Estrilla was in command of herself again. Brooding and angry, and no longer as alive as I’d known her before, but still very much in command. She said: “First, we find my Colonel.”

It was no good explaining that I couldn’t leave them behind; they’d neither of them have stayed there, anyway.

I said: “All right, you follow me, in absolute silence, ten paces or so behind, and, so help me, if either of you makes a sound that even I can hear...”

Estrilla said clearly: “No.” Her voice was very steady now. She said again: “No. I will go first.”

It took me a moment to see what she was driving at, and while I was thinking about it, she said, just as deliberately, very proud and reserved: “My Colonel is dead, Mr. Cain. Now you will take your orders from me.”
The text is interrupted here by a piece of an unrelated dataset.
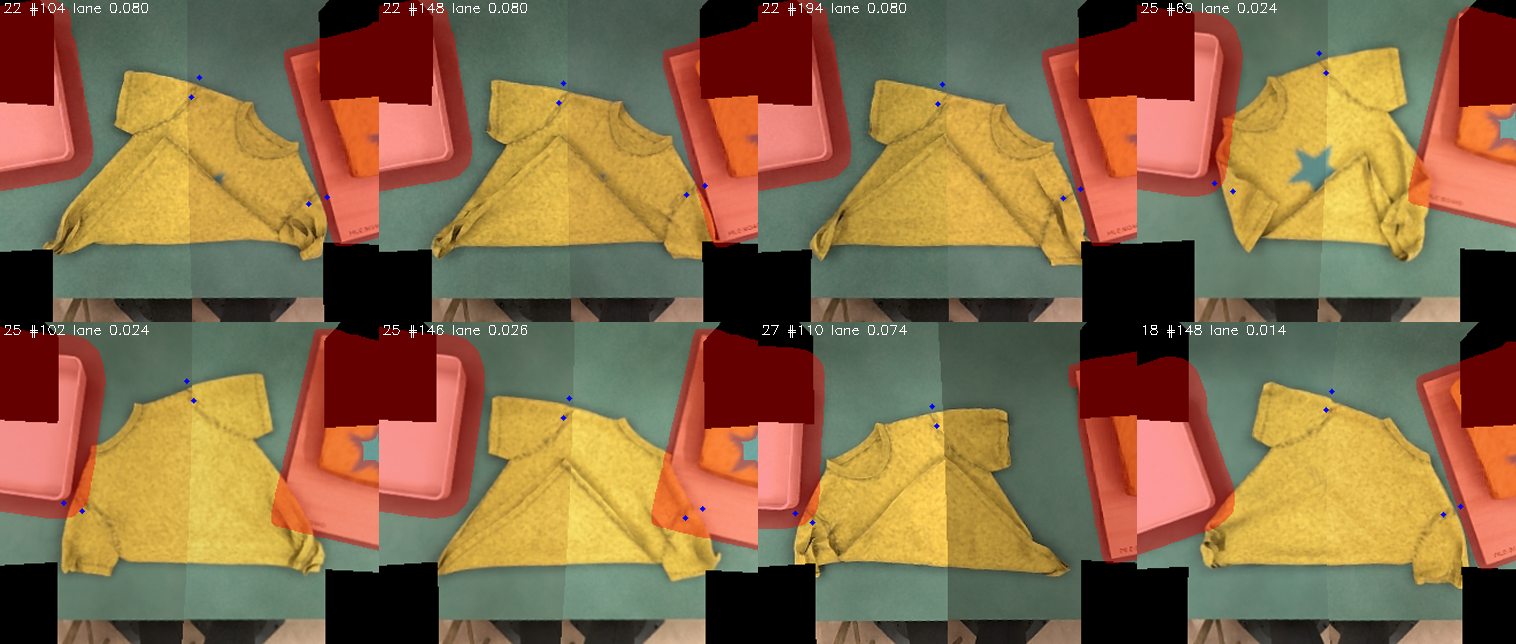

It wasn’t worth explaining that I’d never been under Fenrek’s orders; and what she had in mind made sense anyway. I said: “All right, so go down towards the beach from the concrete steps, but not all the way to the bottom. Take the ledge that you’ll find about two thirds of the way down, it’ll bring you out right below the mouth of the Bocca, among the oyster rocks there, you know where I mean?” If she insisted on playing the part of the cheese in the rattrap, I thought it only correct to make it as easy as possible for the rat to smell her out. She nodded.

“And you? Where will you be, Mr. Cain?”

“Above you, of course, every inch of the way. Don’t ever look up, just take it for granted that I’m there. Keep your eyes open for the man with the bow, he’s faster with that than you or I with a gun, make no mistake about it.”